In the British government's view, a key objective for the BBC will be reflecting the national identity of the U.K., enriching the country's national heritage. Furthermore, the BBC is committed to providing diversity and choice in high quality programming which informs, entertains and educates the public it serves.
Japan has also recognized the worldwide challenges facing public broadcasters as a result of the expansion of broadcasting competition and technologies. The Japanese public broadcaster NHK has undergone an internal discussion concerning its role and responsibility as a public broadcaster. This review culminated in the publication in 1993 of NHK's "Future Framework" document which addressed the new challenges and prospects of broadcasting such as multi-media, multi-channel access, high definition television and satellite broadcasting services.
This report also reaffirmed NHK's commitment to quality journalism and to the provision of first rate information services. Furthermore, the Japanese public broadcaster has adapted to the growing globalization of the broadcasting industry by increasing its involvement in international co-productions and other initiatives.

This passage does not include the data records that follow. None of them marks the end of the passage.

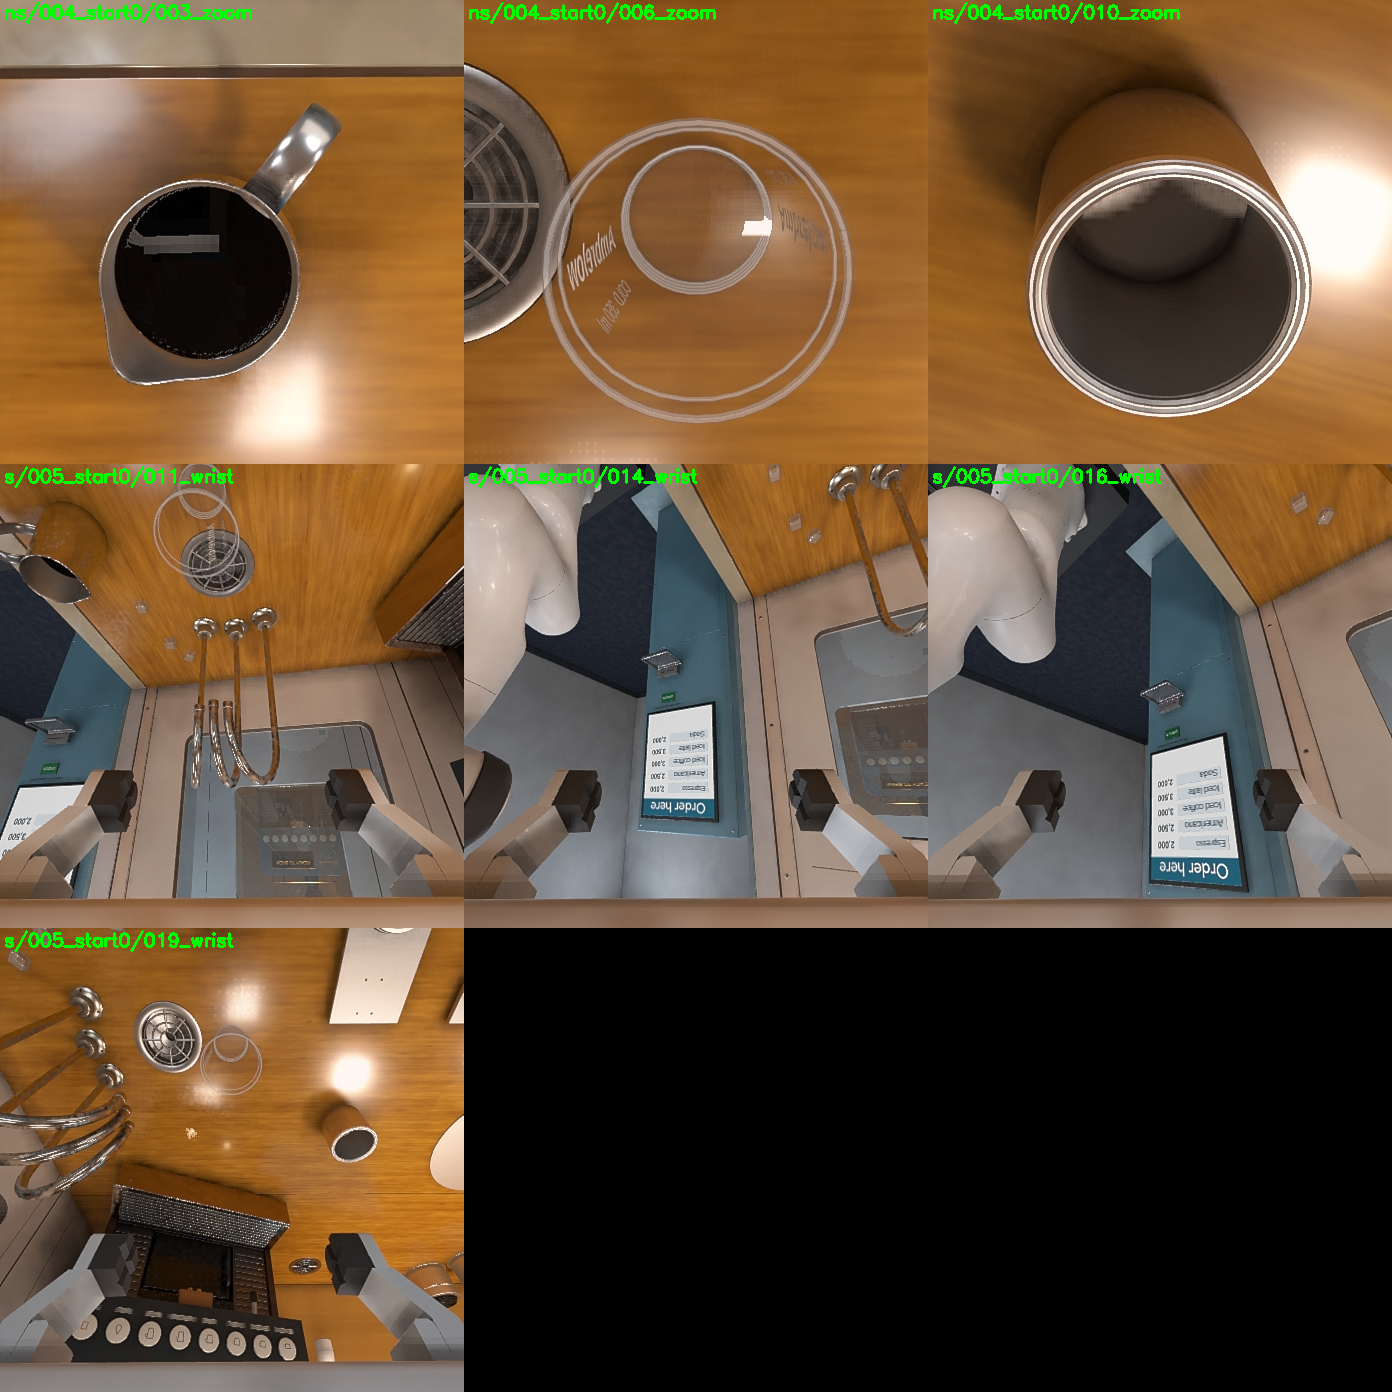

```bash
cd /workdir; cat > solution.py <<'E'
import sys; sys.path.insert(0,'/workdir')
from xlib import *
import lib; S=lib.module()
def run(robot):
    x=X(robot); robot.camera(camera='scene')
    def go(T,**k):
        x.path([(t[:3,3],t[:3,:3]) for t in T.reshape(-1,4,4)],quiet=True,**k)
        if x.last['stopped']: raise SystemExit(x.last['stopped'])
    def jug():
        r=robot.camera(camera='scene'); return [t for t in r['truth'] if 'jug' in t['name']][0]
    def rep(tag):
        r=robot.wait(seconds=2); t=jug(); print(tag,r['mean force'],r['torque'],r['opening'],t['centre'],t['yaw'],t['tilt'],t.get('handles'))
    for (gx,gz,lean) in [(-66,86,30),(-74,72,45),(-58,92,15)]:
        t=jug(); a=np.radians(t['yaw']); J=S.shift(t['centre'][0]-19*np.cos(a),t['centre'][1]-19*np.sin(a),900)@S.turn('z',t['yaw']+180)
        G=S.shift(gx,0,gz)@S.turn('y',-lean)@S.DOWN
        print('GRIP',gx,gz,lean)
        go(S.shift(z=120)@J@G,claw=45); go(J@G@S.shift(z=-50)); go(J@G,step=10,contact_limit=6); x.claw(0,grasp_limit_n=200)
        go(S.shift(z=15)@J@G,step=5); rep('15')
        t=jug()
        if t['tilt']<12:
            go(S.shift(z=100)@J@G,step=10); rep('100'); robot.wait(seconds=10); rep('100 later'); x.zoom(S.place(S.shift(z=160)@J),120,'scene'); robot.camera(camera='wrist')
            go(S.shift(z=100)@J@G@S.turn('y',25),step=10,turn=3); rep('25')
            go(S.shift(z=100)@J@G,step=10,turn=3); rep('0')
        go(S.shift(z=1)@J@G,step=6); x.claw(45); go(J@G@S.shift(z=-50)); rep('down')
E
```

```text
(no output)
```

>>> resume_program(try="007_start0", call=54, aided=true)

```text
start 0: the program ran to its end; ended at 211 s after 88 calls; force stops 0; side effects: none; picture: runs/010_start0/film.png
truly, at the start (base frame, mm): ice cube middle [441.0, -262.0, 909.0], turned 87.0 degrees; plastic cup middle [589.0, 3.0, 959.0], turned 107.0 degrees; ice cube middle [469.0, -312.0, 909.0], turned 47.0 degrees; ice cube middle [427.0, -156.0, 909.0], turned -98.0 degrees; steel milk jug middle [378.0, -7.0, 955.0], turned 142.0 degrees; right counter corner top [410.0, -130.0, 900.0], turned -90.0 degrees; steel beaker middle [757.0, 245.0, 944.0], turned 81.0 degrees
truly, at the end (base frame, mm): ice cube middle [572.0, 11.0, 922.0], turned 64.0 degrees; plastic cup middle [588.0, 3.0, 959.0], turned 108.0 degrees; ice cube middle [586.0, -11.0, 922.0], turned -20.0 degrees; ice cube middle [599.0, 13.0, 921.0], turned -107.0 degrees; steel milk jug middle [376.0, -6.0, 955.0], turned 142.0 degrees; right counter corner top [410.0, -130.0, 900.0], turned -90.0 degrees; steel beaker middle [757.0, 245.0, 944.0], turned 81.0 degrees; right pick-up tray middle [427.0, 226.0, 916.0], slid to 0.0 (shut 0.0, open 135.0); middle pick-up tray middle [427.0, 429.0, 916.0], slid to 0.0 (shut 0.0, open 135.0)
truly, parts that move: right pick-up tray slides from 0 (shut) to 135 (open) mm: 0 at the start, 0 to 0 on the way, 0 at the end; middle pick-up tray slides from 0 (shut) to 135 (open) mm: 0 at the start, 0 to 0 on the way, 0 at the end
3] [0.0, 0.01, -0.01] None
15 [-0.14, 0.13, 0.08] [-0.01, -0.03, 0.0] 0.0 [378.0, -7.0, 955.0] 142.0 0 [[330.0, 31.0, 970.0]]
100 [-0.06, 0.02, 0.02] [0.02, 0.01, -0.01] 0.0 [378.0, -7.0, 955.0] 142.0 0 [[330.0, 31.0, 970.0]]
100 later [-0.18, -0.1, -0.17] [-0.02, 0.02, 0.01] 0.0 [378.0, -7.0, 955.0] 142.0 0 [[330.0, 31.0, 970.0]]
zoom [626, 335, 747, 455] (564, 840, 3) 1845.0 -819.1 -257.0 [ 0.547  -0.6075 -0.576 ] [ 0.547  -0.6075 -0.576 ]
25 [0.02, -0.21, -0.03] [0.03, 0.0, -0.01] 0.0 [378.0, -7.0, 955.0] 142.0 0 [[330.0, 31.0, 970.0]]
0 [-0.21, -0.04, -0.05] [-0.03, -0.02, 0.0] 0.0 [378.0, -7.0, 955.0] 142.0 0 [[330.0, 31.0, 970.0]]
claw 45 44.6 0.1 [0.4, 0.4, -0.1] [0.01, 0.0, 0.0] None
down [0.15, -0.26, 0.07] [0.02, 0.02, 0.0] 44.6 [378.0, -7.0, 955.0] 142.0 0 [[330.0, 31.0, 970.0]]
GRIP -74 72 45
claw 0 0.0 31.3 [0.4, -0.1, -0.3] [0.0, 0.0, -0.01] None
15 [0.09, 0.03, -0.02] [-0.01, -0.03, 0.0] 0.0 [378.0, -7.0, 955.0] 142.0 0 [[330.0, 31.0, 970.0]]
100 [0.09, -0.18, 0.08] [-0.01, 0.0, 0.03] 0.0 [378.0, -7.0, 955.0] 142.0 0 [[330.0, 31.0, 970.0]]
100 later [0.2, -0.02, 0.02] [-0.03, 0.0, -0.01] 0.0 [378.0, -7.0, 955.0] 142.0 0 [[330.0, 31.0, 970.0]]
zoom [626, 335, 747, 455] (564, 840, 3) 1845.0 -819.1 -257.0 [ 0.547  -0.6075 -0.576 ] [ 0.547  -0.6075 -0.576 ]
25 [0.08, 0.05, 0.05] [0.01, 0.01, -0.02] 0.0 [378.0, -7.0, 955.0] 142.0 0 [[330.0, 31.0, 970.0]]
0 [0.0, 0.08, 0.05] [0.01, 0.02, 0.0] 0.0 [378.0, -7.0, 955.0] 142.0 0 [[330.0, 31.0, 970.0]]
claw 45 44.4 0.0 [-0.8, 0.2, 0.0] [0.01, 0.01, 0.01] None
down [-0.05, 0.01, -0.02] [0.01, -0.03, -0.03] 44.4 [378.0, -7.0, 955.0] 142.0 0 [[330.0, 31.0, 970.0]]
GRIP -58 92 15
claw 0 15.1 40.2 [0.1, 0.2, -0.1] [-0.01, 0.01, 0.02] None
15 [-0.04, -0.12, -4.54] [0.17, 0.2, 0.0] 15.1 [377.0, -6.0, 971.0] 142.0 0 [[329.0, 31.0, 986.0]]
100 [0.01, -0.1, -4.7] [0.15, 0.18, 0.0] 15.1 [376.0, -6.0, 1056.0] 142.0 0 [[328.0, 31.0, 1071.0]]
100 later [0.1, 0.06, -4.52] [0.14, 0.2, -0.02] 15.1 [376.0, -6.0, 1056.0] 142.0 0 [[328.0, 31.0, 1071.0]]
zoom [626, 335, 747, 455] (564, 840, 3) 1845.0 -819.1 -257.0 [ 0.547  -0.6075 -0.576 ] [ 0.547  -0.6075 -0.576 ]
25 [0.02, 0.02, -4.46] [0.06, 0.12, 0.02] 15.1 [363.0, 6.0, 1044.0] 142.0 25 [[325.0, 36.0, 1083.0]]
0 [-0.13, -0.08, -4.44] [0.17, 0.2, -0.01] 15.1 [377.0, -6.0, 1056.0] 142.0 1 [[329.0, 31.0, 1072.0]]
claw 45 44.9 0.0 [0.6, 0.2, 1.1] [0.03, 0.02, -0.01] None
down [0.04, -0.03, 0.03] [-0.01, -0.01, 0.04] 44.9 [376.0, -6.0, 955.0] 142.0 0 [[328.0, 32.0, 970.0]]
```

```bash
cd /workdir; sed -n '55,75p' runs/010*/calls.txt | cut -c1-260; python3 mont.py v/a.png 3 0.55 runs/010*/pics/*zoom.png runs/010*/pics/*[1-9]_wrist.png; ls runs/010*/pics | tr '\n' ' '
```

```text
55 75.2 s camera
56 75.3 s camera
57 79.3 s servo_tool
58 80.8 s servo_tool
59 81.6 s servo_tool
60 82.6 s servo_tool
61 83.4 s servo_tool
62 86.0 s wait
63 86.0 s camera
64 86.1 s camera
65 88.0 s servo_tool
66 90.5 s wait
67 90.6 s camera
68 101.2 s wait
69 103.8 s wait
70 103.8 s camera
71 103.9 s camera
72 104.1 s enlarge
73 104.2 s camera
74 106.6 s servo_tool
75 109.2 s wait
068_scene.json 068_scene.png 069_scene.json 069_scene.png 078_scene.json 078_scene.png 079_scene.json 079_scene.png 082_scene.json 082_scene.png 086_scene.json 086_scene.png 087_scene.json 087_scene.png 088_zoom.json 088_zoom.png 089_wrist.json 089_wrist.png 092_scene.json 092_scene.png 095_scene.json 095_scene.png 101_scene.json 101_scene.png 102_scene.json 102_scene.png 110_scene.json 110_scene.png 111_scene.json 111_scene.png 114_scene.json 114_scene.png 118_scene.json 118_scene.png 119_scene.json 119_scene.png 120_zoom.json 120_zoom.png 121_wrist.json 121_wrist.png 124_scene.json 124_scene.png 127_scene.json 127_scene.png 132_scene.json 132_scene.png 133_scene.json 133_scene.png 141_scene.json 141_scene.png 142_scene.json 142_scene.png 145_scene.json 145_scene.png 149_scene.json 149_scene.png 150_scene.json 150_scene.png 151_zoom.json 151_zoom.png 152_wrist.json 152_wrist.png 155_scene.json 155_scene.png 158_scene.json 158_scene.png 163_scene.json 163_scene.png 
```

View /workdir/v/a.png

NHK now has agreements with organizations in over 30 countries. In addition, NHK broke with its tradition of producing its programming almost exclusively in-house and began commissioning work from outside production firms.
Public broadcasters around the world are striving to fulfil their public mandates. In most instances they are fulfilling a unique purpose in their broadcasting environment, a purpose that the private sector will not necessarily ever feel the need to fill. This is because private broadcasters have entirely different goals from those of public broadcasters. Private broadcasters respond not only to the preferences of their audiences but to the expectations of their advertisers.
The Government of Canada will not stand by and let Canada's rich tradition of public broadcasting, in both official languages, stagnate or be overtaken by technological advances or other changes in the audio-visual environment.
The government has taken notice of the international precedence and finds the lessons learned by others highly instructive. But more than just watching how other countries are coping with change, the government has demonstrated its leadership by putting into place a forward looking strategy to find Canadian solutions to the challenges facing our distinctive, dual language public broadcasting system.
This strategy includes a fundamental review of the mandate of the CBC, the National Film Board and Telefilm Canada within the context of the entire Canadian audio-visual sector. It is a review that has been made urgent by technological and market changes. It is a review that has been made necessary because of the fiscal realities facing the country.
The Government of Canada is clearly demonstrating its confidence in the future of public broadcasting by examining the mandate of the CBC in the light of the new realities of the country's communications environment.
As I have stated already, our re-examination of public broadcasting is not unique in the world. It is our firm expectation that our approach to the challenges of public broadcasting will serve as a model and a source of inspiration for other public broadcasters and nations around the world.
I have received many letters and phone calls of support for the CBC from people in my riding and others. For example, Orra Henan, Alex Robertson, Floyd Howlett, Ricky Cherney, members of the Peterborough Symphony Orchestra, the art gallery, the theatre guild, teachers and students have approached me about the CBC. One of them, Alex Robertson, refers to the CBC as the glue which keeps this nation together. I want to say to all of those people that I appreciate their support. I agree with them about the role of public broadcasting in Canada.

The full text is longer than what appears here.